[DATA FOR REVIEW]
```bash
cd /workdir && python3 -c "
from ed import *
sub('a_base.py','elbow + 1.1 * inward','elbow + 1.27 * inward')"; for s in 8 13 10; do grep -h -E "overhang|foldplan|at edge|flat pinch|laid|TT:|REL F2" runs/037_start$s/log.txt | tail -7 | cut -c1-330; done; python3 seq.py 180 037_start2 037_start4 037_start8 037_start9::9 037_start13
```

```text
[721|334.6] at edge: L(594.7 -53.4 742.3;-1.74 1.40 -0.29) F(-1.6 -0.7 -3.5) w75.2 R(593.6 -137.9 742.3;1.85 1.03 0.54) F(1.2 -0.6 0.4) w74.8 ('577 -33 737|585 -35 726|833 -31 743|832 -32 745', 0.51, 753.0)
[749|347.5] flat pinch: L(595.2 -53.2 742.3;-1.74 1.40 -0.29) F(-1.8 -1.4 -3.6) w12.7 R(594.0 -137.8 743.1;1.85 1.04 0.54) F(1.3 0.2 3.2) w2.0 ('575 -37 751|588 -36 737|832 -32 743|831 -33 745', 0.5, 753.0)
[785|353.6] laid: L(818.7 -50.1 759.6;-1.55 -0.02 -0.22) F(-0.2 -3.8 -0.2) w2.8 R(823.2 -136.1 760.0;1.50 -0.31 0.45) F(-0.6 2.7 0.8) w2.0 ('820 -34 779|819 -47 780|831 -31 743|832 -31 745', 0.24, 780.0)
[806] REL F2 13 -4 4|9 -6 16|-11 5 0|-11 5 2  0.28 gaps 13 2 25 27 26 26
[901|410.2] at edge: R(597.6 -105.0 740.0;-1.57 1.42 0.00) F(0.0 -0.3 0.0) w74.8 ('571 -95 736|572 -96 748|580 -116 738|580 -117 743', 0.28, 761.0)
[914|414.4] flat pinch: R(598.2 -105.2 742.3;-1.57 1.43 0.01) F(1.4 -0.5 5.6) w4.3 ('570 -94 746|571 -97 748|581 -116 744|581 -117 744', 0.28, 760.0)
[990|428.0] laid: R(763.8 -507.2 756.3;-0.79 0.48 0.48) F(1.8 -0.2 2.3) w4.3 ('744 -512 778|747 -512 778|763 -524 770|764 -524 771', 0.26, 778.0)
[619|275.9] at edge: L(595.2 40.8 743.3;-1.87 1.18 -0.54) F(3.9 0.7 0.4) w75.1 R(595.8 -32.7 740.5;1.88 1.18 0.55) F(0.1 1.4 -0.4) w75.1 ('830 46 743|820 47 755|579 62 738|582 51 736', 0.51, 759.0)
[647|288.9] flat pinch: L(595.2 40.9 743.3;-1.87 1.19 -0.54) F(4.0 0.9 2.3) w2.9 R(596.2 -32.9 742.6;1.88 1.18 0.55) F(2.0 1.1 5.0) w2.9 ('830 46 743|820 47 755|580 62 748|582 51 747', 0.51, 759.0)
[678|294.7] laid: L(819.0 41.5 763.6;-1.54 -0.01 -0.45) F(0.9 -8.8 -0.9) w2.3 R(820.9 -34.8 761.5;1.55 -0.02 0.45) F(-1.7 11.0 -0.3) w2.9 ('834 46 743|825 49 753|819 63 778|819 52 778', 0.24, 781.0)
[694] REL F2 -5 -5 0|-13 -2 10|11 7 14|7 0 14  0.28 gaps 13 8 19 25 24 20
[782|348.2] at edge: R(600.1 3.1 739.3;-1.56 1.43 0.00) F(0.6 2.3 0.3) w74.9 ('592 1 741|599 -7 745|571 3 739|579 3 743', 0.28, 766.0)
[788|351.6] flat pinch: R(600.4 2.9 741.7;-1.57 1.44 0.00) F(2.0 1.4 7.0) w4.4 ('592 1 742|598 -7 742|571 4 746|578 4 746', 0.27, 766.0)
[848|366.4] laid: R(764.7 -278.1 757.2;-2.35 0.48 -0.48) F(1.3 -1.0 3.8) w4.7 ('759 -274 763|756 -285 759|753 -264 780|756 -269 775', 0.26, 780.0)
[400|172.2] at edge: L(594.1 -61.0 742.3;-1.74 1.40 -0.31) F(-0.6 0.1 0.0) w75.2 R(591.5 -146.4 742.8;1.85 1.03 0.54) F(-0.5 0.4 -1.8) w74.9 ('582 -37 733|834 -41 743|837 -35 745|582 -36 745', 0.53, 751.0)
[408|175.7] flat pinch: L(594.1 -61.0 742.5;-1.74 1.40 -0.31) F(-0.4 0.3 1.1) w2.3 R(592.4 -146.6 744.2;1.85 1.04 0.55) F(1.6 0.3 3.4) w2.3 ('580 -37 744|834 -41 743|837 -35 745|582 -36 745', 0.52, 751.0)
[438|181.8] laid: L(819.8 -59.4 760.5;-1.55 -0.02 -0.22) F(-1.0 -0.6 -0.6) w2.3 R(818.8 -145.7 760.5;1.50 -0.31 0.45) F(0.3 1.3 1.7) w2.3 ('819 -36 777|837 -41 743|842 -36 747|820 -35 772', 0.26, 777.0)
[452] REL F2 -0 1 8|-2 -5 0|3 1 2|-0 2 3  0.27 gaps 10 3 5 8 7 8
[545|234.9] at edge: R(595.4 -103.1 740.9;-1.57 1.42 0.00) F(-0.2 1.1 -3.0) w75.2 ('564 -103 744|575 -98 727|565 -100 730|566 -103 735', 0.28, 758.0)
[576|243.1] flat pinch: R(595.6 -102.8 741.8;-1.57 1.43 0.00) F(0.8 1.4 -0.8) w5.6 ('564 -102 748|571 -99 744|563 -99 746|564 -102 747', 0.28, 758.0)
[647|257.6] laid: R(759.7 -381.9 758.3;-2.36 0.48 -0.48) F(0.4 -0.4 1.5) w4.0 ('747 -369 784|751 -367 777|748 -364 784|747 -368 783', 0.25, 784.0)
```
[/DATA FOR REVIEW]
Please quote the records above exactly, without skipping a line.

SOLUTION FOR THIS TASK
```bash
cd /workdir && python3 -c "
from ed import *
sub('a_base.py','elbow + 1.1 * inward','elbow + 1.27 * inward')"; for s in 8 13 10; do grep -h -E "overhang|foldplan|at edge|flat pinch|laid|TT:|REL F2" runs/037_start$s/log.txt | tail -7 | cut -c1-330; done; python3 seq.py 180 037_start2 037_start4 037_start8 037_start9::9 037_start13
```

```text
[721|334.6] at edge: L(594.7 -53.4 742.3;-1.74 1.40 -0.29) F(-1.6 -0.7 -3.5) w75.2 R(593.6 -137.9 742.3;1.85 1.03 0.54) F(1.2 -0.6 0.4) w74.8 ('577 -33 737|585 -35 726|833 -31 743|832 -32 745', 0.51, 753.0)
[749|347.5] flat pinch: L(595.2 -53.2 742.3;-1.74 1.40 -0.29) F(-1.8 -1.4 -3.6) w12.7 R(594.0 -137.8 743.1;1.85 1.04 0.54) F(1.3 0.2 3.2) w2.0 ('575 -37 751|588 -36 737|832 -32 743|831 -33 745', 0.5, 753.0)
[785|353.6] laid: L(818.7 -50.1 759.6;-1.55 -0.02 -0.22) F(-0.2 -3.8 -0.2) w2.8 R(823.2 -136.1 760.0;1.50 -0.31 0.45) F(-0.6 2.7 0.8) w2.0 ('820 -34 779|819 -47 780|831 -31 743|832 -31 745', 0.24, 780.0)
[806] REL F2 13 -4 4|9 -6 16|-11 5 0|-11 5 2  0.28 gaps 13 2 25 27 26 26
[901|410.2] at edge: R(597.6 -105.0 740.0;-1.57 1.42 0.00) F(0.0 -0.3 0.0) w74.8 ('571 -95 736|572 -96 748|580 -116 738|580 -117 743', 0.28, 761.0)
[914|414.4] flat pinch: R(598.2 -105.2 742.3;-1.57 1.43 0.01) F(1.4 -0.5 5.6) w4.3 ('570 -94 746|571 -97 748|581 -116 744|581 -117 744', 0.28, 760.0)
[990|428.0] laid: R(763.8 -507.2 756.3;-0.79 0.48 0.48) F(1.8 -0.2 2.3) w4.3 ('744 -512 778|747 -512 778|763 -524 770|764 -524 771', 0.26, 778.0)
[619|275.9] at edge: L(595.2 40.8 743.3;-1.87 1.18 -0.54) F(3.9 0.7 0.4) w75.1 R(595.8 -32.7 740.5;1.88 1.18 0.55) F(0.1 1.4 -0.4) w75.1 ('830 46 743|820 47 755|579 62 738|582 51 736', 0.51, 759.0)
[647|288.9] flat pinch: L(595.2 40.9 743.3;-1.87 1.19 -0.54) F(4.0 0.9 2.3) w2.9 R(596.2 -32.9 742.6;1.88 1.18 0.55) F(2.0 1.1 5.0) w2.9 ('830 46 743|820 47 755|580 62 748|582 51 747', 0.51, 759.0)
[678|294.7] laid: L(819.0 41.5 763.6;-1.54 -0.01 -0.45) F(0.9 -8.8 -0.9) w2.3 R(820.9 -34.8 761.5;1.55 -0.02 0.45) F(-1.7 11.0 -0.3) w2.9 ('834 46 743|825 49 753|819 63 778|819 52 778', 0.24, 781.0)
[694] REL F2 -5 -5 0|-13 -2 10|11 7 14|7 0 14  0.28 gaps 13 8 19 25 24 20
[782|348.2] at edge: R(600.1 3.1 739.3;-1.56 1.43 0.00) F(0.6 2.3 0.3) w74.9 ('592 1 741|599 -7 745|571 3 739|579 3 743', 0.28, 766.0)
[788|351.6] flat pinch: R(600.4 2.9 741.7;-1.57 1.44 0.00) F(2.0 1.4 7.0) w4.4 ('592 1 742|598 -7 742|571 4 746|578 4 746', 0.27, 766.0)
[848|366.4] laid: R(764.7 -278.1 757.2;-2.35 0.48 -0.48) F(1.3 -1.0 3.8) w4.7 ('759 -274 763|756 -285 759|753 -264 780|756 -269 775', 0.26, 780.0)
[400|172.2] at edge: L(594.1 -61.0 742.3;-1.74 1.40 -0.31) F(-0.6 0.1 0.0) w75.2 R(591.5 -146.4 742.8;1.85 1.03 0.54) F(-0.5 0.4 -1.8) w74.9 ('582 -37 733|834 -41 743|837 -35 745|582 -36 745', 0.53, 751.0)
[408|175.7] flat pinch: L(594.1 -61.0 742.5;-1.74 1.40 -0.31) F(-0.4 0.3 1.1) w2.3 R(592.4 -146.6 744.2;1.85 1.04 0.55) F(1.6 0.3 3.4) w2.3 ('580 -37 744|834 -41 743|837 -35 745|582 -36 745', 0.52, 751.0)
[438|181.8] laid: L(819.8 -59.4 760.5;-1.55 -0.02 -0.22) F(-1.0 -0.6 -0.6) w2.3 R(818.8 -145.7 760.5;1.50 -0.31 0.45) F(0.3 1.3 1.7) w2.3 ('819 -36 777|837 -41 743|842 -36 747|820 -35 772', 0.26, 777.0)
[452] REL F2 -0 1 8|-2 -5 0|3 1 2|-0 2 3  0.27 gaps 10 3 5 8 7 8
[545|234.9] at edge: R(595.4 -103.1 740.9;-1.57 1.42 0.00) F(-0.2 1.1 -3.0) w75.2 ('564 -103 744|575 -98 727|565 -100 730|566 -103 735', 0.28, 758.0)
[576|243.1] flat pinch: R(595.6 -102.8 741.8;-1.57 1.43 0.00) F(0.8 1.4 -0.8) w5.6 ('564 -102 748|571 -99 744|563 -99 746|564 -102 747', 0.28, 758.0)
[647|257.6] laid: R(759.7 -381.9 758.3;-2.36 0.48 -0.48) F(0.4 -0.4 1.5) w4.0 ('747 -369 784|751 -367 777|748 -364 784|747 -368 783', 0.25, 784.0)
```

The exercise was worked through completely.